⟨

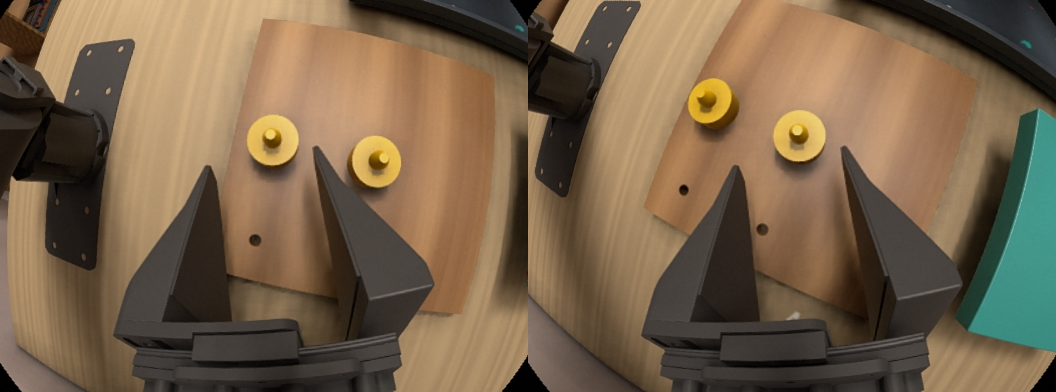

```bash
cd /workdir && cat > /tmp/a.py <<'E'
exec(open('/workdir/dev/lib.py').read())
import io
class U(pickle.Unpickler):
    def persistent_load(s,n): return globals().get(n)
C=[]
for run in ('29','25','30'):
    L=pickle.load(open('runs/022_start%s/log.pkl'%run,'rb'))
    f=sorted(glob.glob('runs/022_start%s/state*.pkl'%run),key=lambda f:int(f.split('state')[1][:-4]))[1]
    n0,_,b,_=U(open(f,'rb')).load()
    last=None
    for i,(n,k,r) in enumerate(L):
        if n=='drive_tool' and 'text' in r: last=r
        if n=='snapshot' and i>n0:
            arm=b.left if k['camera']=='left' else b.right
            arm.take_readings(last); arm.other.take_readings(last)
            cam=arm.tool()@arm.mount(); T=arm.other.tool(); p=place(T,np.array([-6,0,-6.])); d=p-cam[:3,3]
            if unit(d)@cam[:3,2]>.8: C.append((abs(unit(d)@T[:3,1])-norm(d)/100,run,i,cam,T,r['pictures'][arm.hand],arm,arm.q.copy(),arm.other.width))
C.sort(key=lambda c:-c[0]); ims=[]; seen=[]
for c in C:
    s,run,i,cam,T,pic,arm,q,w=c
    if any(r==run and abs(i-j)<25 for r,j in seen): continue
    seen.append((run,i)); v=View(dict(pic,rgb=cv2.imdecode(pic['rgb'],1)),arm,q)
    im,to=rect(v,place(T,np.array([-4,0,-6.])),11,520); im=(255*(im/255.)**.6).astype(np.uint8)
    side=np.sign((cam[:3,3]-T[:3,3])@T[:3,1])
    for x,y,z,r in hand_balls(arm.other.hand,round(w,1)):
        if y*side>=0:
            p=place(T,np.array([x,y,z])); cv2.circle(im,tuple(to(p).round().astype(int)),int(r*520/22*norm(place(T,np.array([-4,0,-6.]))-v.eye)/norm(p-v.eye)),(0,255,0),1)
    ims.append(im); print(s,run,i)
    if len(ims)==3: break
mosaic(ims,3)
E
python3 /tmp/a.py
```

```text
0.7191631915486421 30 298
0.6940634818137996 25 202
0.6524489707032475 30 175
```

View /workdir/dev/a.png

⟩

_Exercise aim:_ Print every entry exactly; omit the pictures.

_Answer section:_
```bash
cd /workdir && cat > /tmp/a.py <<'E'
exec(open('/workdir/dev/lib.py').read())
import io
class U(pickle.Unpickler):
    def persistent_load(s,n): return globals().get(n)
C=[]
for run in ('29','25','30'):
    L=pickle.load(open('runs/022_start%s/log.pkl'%run,'rb'))
    f=sorted(glob.glob('runs/022_start%s/state*.pkl'%run),key=lambda f:int(f.split('state')[1][:-4]))[1]
    n0,_,b,_=U(open(f,'rb')).load()
    last=None
    for i,(n,k,r) in enumerate(L):
        if n=='drive_tool' and 'text' in r: last=r
        if n=='snapshot' and i>n0:
            arm=b.left if k['camera']=='left' else b.right
            arm.take_readings(last); arm.other.take_readings(last)
            cam=arm.tool()@arm.mount(); T=arm.other.tool(); p=place(T,np.array([-6,0,-6.])); d=p-cam[:3,3]
            if unit(d)@cam[:3,2]>.8: C.append((abs(unit(d)@T[:3,1])-norm(d)/100,run,i,cam,T,r['pictures'][arm.hand],arm,arm.q.copy(),arm.other.width))
C.sort(key=lambda c:-c[0]); ims=[]; seen=[]
for c in C:
    s,run,i,cam,T,pic,arm,q,w=c
    if any(r==run and abs(i-j)<25 for r,j in seen): continue
    seen.append((run,i)); v=View(dict(pic,rgb=cv2.imdecode(pic['rgb'],1)),arm,q)
    im,to=rect(v,place(T,np.array([-4,0,-6.])),11,520); im=(255*(im/255.)**.6).astype(np.uint8)
    side=np.sign((cam[:3,3]-T[:3,3])@T[:3,1])
    for x,y,z,r in hand_balls(arm.other.hand,round(w,1)):
        if y*side>=0:
            p=place(T,np.array([x,y,z])); cv2.circle(im,tuple(to(p).round().astype(int)),int(r*520/22*norm(place(T,np.array([-4,0,-6.]))-v.eye)/norm(p-v.eye)),(0,255,0),1)
    ims.append(im); print(s,run,i)
    if len(ims)==3: break
mosaic(ims,3)
E
python3 /tmp/a.py
```

```text
0.7191631915486421 30 298
0.6940634818137996 25 202
0.6524489707032475 30 175
```

View /workdir/dev/a.png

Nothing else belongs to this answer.